Fedweek Legal

A decision by the Merit Systems Protection Board on June 8 (Sachs v. OPM, CH-844E-04-0087-I-1), while not stating new law, is instructive as a reminder regarding the importance of presenting all known evidence at hearing and not at the appeal. The decision also reminds of the importance of preserving objections to the rulings of the administrative judge–not only those made at the hearing, but at the prehearing as well.

In Sachs, an employee of the Department of Navy applied for disability retirement. OPM denied the employee’s application, he appealed to the Board, and the AJ upheld OPM’s decision. On appeal, the employee claimed that the AJ erred by disallowing his request for the testimony of two witnesses. The AJ had denied those witnesses at the prehearing conference, finding that their testimony would be irrelevant. The Board found that the employee had waived any objection to the AJ’s witness rulings because the hearing record did not reflect that the employee had objected to the AJ’s prehearing witnesses rulings. Accordingly, this holding indicates the importance of noting all objections to the AJ’s rulings on the hearing record, including noting objections to rulings made prior to the start of the hearing.
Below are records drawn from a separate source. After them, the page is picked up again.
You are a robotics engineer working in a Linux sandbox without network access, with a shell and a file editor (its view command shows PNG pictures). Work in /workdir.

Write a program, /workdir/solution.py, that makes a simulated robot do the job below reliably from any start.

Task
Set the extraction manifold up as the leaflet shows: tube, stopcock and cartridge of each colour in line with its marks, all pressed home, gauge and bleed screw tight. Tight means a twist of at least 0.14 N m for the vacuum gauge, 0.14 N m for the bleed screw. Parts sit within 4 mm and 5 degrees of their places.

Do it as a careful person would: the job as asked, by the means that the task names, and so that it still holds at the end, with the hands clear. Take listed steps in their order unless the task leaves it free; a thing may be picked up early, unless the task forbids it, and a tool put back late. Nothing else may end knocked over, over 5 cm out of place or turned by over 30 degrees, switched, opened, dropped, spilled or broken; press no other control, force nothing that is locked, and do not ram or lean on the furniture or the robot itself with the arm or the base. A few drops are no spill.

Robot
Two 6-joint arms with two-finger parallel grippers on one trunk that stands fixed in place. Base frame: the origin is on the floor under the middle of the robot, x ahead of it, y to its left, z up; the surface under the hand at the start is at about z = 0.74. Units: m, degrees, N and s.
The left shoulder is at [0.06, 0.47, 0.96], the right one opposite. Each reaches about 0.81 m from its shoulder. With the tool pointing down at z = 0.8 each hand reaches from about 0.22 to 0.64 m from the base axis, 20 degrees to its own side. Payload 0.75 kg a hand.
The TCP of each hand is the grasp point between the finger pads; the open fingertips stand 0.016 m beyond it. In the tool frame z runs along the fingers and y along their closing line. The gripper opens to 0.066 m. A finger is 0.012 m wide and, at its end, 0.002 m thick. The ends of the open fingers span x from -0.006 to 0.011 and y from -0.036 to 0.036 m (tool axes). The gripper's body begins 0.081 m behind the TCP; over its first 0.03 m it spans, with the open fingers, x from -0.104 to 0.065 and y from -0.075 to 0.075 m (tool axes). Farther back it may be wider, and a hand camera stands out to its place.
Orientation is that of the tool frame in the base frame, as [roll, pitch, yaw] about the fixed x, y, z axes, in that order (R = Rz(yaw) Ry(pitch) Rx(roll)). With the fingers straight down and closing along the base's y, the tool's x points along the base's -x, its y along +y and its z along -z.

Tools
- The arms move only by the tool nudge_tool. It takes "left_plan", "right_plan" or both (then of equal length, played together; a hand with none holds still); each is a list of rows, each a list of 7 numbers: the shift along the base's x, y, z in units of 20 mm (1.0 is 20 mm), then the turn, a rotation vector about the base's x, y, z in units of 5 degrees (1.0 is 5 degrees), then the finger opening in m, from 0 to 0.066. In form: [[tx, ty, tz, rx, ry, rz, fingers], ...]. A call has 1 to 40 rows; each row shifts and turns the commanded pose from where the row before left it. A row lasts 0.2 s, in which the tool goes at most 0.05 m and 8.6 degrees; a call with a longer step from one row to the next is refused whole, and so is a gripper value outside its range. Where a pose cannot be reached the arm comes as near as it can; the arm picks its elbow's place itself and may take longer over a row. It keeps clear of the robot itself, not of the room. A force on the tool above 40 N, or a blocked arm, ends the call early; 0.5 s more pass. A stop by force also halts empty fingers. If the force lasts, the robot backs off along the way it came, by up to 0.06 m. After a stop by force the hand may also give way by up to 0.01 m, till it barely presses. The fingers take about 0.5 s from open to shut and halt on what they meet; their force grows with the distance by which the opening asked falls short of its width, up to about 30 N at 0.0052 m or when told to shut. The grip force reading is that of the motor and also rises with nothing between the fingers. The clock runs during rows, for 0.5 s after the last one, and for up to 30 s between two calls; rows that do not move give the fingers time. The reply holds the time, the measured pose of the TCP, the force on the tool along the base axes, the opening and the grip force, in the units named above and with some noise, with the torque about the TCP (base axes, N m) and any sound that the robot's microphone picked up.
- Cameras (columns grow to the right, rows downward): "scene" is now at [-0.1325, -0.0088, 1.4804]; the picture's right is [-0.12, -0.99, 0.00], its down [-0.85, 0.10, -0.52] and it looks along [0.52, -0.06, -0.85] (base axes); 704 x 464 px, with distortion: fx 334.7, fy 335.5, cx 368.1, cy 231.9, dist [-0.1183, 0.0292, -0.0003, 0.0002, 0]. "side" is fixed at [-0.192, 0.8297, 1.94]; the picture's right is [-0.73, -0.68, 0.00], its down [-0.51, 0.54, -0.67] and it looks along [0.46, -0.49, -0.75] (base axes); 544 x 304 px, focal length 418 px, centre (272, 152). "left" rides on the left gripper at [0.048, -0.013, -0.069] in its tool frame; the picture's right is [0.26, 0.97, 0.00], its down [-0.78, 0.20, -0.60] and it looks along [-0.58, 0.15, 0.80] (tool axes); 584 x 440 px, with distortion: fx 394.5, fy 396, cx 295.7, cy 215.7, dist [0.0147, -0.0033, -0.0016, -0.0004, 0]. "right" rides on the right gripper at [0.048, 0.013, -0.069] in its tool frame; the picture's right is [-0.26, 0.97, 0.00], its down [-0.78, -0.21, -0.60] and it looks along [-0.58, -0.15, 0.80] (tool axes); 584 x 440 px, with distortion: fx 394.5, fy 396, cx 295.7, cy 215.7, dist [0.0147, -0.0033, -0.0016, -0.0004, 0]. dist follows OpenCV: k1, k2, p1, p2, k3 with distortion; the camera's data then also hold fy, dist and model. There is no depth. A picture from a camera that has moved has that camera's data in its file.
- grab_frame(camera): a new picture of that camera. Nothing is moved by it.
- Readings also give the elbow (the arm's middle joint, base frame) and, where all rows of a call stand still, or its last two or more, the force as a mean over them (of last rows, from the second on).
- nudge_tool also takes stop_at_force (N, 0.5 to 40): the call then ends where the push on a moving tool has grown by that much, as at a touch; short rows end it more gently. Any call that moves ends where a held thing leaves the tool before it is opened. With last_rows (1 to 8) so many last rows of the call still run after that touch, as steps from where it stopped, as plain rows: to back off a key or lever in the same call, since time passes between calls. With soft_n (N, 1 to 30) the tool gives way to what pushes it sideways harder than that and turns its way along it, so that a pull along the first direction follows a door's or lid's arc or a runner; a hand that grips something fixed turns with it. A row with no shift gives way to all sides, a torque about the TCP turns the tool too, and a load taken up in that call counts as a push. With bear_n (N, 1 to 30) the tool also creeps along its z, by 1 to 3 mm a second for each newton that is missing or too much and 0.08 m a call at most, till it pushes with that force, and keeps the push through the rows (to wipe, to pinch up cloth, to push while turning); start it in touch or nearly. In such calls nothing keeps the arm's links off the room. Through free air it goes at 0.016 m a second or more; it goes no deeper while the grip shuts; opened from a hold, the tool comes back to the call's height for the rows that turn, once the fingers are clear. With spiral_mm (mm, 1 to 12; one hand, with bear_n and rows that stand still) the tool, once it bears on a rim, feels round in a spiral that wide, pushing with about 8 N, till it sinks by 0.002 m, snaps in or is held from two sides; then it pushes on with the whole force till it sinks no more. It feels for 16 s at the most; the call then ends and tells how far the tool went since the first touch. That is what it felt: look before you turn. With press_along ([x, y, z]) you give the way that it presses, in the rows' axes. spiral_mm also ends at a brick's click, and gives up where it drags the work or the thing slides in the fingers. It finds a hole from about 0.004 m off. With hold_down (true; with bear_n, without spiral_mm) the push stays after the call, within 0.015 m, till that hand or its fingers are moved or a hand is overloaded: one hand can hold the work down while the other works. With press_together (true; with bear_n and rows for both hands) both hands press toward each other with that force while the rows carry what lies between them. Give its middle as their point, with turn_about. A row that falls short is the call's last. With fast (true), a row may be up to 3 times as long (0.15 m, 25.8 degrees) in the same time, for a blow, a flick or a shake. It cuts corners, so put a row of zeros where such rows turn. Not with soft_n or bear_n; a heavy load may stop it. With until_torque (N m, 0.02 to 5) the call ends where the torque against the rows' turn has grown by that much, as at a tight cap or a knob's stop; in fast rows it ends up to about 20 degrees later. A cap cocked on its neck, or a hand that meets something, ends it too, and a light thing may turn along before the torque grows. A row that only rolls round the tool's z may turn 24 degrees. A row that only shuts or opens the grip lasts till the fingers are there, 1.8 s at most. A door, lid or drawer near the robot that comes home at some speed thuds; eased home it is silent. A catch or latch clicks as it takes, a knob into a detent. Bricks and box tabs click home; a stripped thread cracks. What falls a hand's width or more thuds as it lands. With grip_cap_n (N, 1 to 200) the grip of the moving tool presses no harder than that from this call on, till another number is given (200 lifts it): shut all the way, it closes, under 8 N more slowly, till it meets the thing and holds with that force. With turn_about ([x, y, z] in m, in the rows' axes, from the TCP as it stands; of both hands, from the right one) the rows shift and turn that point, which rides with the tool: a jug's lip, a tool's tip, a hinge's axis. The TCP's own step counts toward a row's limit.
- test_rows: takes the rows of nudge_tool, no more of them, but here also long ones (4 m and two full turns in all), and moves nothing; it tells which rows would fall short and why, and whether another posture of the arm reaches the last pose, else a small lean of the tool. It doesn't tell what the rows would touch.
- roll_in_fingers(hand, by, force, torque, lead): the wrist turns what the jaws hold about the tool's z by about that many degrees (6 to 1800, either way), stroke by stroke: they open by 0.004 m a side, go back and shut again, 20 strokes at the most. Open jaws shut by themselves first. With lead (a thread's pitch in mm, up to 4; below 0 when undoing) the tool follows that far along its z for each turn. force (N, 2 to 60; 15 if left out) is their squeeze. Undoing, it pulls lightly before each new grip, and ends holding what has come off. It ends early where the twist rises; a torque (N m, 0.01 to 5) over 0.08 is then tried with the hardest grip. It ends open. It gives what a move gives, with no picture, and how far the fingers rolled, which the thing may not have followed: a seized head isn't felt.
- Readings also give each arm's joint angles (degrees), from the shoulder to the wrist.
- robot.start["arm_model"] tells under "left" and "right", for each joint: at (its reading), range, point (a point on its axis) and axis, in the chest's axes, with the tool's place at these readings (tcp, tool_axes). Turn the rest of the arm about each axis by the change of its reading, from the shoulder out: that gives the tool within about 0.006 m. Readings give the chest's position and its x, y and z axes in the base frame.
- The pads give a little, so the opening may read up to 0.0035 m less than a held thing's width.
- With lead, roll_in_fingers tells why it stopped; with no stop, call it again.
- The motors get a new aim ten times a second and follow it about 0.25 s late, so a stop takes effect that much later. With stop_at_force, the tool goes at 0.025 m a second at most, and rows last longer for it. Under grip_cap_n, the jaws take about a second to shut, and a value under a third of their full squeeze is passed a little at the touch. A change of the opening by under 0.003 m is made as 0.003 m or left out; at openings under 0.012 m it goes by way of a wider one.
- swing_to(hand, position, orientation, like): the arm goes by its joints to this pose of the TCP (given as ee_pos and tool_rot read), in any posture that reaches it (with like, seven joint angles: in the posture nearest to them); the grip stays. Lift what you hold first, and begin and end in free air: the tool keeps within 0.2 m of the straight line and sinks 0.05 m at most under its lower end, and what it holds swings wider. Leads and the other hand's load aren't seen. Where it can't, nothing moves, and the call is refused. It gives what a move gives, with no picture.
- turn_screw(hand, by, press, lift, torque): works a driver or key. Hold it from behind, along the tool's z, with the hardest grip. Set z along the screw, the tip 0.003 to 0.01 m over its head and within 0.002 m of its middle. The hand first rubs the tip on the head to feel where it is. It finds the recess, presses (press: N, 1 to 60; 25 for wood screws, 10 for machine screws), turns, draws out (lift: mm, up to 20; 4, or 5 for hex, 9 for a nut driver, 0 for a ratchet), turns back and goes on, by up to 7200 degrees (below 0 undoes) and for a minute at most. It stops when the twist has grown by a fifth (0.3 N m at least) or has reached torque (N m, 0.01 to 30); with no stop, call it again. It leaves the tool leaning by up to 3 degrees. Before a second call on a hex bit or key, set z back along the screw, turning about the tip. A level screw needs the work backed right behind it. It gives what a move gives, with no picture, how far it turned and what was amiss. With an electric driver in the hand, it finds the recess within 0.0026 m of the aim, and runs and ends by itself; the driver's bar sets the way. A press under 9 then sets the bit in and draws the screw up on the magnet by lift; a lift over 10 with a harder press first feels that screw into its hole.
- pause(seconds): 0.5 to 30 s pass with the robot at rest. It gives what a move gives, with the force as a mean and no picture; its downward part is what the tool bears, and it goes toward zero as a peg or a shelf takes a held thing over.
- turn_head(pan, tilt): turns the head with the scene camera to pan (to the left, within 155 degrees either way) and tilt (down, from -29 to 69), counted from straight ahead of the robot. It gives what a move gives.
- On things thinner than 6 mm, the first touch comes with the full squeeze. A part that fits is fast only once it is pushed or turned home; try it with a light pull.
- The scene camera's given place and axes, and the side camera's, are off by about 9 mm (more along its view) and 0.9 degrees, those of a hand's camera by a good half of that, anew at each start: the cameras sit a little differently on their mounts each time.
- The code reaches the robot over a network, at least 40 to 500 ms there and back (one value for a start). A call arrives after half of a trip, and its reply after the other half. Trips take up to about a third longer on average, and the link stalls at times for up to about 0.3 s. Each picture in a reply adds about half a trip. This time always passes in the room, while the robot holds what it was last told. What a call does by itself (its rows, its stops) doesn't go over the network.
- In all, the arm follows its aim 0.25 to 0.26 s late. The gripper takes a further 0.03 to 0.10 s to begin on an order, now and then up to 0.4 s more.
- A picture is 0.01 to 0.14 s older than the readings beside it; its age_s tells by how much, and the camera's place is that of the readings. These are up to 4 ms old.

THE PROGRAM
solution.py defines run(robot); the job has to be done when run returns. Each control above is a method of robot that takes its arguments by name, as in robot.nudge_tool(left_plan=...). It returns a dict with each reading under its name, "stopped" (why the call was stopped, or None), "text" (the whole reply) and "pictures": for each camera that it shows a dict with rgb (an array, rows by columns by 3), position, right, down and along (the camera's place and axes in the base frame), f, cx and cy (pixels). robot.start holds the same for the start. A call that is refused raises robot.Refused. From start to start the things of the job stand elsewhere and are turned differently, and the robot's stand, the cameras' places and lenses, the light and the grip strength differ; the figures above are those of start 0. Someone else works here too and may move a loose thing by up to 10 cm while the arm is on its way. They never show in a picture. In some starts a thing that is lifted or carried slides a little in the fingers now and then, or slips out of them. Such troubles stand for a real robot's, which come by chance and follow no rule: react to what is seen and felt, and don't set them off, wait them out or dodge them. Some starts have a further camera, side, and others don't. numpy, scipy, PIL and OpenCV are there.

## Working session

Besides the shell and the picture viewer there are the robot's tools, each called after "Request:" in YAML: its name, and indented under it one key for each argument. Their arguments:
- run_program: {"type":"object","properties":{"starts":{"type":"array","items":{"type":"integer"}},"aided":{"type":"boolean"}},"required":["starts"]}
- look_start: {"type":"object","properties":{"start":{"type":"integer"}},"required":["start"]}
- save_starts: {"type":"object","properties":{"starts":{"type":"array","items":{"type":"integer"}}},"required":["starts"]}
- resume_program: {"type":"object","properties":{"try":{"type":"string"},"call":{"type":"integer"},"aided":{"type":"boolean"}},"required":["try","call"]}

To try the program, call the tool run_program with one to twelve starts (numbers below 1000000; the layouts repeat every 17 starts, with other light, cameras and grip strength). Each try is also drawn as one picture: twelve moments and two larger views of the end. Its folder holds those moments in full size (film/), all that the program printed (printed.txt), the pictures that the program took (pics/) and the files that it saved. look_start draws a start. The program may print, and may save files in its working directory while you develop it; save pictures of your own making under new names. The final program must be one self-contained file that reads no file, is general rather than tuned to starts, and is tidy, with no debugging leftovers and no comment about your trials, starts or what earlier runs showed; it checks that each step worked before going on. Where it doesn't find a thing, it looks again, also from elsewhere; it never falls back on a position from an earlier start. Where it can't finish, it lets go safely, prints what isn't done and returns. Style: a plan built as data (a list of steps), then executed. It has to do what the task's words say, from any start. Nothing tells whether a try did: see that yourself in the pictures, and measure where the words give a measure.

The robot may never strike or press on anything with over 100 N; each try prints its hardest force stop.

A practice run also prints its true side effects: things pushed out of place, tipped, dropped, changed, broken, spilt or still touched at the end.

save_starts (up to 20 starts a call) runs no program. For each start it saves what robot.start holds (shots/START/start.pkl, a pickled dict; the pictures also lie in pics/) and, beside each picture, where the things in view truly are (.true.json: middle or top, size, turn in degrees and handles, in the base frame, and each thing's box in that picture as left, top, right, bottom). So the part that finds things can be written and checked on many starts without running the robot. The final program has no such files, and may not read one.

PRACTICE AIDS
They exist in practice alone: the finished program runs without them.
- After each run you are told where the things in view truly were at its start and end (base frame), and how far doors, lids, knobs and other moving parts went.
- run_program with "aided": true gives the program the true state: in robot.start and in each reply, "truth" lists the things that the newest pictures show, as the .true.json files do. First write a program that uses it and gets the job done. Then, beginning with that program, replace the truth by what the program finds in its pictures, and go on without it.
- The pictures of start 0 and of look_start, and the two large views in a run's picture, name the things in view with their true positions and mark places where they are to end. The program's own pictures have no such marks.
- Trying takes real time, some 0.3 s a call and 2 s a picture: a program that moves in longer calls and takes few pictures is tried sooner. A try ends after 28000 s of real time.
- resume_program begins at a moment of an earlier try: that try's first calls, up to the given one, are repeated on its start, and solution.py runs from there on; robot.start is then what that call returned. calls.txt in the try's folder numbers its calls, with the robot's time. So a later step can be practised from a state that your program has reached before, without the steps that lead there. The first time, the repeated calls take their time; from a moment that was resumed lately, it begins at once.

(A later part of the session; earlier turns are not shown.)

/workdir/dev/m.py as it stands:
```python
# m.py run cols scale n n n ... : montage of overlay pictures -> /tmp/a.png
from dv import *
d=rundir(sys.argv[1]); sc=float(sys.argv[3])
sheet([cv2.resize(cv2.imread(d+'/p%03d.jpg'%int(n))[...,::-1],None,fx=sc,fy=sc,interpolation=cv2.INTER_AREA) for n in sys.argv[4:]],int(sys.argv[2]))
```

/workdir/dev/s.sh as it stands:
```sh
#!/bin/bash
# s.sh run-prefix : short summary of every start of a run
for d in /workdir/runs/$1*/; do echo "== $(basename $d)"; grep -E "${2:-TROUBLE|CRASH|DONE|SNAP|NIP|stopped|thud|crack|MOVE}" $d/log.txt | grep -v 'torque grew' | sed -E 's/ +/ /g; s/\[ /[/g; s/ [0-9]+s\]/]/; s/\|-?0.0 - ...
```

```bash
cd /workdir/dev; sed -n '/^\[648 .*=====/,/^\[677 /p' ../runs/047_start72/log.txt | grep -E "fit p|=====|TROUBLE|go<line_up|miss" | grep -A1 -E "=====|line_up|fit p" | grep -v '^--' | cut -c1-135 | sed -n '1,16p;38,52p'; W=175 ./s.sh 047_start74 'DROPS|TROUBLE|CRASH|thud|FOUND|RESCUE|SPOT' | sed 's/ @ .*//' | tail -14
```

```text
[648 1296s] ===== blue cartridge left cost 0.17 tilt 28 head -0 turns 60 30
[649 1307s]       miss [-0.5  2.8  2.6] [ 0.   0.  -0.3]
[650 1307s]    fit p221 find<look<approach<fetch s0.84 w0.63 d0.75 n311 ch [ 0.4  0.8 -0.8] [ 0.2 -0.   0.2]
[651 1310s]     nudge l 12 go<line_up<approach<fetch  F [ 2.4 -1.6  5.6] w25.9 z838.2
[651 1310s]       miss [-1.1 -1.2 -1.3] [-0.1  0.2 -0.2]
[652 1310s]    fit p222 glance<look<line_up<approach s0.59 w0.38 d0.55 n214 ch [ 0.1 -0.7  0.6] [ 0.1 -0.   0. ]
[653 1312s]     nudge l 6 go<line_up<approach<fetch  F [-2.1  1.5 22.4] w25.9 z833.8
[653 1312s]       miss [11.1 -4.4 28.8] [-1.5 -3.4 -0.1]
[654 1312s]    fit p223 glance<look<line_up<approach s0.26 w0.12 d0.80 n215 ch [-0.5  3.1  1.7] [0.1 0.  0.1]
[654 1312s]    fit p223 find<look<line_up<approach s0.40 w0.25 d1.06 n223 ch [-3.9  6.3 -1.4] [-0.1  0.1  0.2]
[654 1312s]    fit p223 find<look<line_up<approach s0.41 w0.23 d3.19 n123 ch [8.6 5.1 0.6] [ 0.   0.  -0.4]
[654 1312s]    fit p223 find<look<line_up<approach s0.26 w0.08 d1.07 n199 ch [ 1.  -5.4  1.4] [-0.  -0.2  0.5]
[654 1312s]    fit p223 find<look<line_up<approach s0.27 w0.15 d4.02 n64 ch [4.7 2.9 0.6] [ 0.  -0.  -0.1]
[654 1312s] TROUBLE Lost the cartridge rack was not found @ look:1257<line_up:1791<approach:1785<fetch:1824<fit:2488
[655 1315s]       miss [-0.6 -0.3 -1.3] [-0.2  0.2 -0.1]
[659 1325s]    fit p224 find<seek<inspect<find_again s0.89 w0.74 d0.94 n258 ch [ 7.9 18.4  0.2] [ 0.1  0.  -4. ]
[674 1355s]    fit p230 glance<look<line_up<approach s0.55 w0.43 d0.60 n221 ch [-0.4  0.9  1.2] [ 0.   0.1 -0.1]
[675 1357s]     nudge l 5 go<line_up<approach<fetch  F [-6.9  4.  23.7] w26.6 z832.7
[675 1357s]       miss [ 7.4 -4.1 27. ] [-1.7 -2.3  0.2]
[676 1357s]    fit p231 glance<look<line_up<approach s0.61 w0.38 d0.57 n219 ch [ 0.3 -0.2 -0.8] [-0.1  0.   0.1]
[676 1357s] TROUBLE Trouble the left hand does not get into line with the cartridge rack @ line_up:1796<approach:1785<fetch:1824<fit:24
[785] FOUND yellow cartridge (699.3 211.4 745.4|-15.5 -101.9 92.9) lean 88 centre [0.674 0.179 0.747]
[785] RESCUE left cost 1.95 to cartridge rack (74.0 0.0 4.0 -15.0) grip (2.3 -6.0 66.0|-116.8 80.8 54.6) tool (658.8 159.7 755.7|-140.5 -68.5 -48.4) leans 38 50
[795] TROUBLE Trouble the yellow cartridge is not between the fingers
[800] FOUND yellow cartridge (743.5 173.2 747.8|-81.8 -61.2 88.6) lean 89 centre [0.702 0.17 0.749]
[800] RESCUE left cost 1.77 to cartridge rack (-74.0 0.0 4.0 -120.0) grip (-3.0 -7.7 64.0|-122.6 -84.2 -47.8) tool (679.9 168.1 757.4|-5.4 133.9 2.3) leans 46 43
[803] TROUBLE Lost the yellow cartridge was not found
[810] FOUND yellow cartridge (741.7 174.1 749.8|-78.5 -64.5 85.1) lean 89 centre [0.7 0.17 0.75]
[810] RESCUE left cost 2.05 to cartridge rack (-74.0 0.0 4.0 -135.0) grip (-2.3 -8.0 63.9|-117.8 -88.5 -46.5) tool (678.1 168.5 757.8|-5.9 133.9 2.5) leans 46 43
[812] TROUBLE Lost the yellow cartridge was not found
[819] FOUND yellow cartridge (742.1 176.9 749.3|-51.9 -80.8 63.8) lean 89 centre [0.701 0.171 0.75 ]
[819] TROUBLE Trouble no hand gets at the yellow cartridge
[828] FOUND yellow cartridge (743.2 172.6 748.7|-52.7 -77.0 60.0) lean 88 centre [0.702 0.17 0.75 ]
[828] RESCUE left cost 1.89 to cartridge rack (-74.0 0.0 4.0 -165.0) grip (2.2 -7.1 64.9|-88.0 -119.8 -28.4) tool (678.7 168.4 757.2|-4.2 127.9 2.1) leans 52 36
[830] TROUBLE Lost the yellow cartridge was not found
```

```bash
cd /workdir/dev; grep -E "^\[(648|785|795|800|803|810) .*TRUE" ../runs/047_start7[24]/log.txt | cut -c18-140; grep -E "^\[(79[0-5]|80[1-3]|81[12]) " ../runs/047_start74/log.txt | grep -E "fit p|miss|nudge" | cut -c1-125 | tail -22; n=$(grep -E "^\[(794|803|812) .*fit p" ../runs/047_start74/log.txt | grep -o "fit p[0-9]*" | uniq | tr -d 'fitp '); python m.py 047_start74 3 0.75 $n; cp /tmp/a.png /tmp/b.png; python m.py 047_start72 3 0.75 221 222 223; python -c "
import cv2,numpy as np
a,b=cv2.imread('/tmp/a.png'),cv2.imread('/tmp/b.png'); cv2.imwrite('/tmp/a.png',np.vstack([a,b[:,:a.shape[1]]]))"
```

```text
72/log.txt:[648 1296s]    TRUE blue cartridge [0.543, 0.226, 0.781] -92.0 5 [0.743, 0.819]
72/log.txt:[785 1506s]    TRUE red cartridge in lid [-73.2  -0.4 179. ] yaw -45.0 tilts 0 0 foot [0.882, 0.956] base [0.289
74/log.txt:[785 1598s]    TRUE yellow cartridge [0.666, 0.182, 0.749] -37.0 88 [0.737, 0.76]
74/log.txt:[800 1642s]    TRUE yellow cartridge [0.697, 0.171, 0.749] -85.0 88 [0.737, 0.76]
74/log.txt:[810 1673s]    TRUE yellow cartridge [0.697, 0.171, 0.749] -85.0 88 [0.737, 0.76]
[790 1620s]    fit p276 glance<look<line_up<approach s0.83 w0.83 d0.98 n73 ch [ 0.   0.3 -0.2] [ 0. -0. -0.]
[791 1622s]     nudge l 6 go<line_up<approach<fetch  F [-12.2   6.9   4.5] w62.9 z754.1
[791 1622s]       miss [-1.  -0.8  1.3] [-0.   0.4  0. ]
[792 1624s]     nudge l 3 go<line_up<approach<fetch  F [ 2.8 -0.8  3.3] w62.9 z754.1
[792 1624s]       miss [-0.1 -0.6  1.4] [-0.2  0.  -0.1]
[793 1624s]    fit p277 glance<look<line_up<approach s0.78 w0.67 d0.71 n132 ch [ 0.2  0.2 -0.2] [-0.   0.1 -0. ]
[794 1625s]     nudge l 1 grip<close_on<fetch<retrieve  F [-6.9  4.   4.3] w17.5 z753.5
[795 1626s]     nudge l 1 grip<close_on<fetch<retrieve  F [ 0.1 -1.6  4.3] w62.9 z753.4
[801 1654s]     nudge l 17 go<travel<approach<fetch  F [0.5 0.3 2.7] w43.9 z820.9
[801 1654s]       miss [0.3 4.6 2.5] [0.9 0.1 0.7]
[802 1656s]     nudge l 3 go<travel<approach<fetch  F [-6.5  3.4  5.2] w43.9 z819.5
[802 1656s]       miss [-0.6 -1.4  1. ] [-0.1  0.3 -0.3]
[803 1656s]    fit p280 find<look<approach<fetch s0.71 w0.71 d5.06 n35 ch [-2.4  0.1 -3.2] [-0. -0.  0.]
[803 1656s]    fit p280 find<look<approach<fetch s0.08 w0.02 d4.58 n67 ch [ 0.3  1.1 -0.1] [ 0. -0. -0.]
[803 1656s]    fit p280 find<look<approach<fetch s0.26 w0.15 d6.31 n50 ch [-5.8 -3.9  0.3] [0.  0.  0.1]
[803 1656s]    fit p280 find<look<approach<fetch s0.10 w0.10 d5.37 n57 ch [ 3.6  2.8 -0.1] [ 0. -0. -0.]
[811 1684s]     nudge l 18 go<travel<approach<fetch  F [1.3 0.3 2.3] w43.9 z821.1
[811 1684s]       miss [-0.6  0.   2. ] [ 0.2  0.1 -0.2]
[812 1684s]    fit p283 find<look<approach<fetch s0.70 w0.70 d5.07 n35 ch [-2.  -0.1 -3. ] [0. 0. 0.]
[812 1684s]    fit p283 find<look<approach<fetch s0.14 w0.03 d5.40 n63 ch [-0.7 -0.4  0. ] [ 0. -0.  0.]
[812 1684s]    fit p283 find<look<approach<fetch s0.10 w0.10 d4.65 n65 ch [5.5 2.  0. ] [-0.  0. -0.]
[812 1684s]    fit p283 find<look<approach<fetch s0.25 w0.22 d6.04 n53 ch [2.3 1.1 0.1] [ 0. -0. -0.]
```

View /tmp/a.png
In addition, the employee on appeal asked the Board to consider new evidence obtained after the close of the hearing record. The Board does not consider evidence submitted for the first time with the petition for review without a showing that the evidence was unavailable before the record was closed despite the party’s due diligence. The Board further reminded in Sachs that it is the information in the documents that must have been unavailable, not the documents themselves. So, for example, a letter from the employee’s psychologist dated after the close of the record, which supported the claim for disability retirement, was not considered by the Board. The Board noted that the letter from the doctor was not based on information not known prior to the close of the record. In contrast, a decision by the Department of Veteran Affairs that was issued after the close of the record, which retroactively upgraded the employee’s prior 50 percent disability rating to a 100 percent rating, was considered. The Board also noted that the decision by the DVA that the employee was 100 percent disabled was not issued at the time of the decision and could not have been considered by the Board, or OPM.

The Board remanded this case for further consideration of appellant’s entitlement to disability retirement in his position of record, at the time of filing his application. Sachs clearly demonstrates the importance of putting forth your best case at hearing, with all relevant evidence, and not “saving” arguments or evidence for the appeal.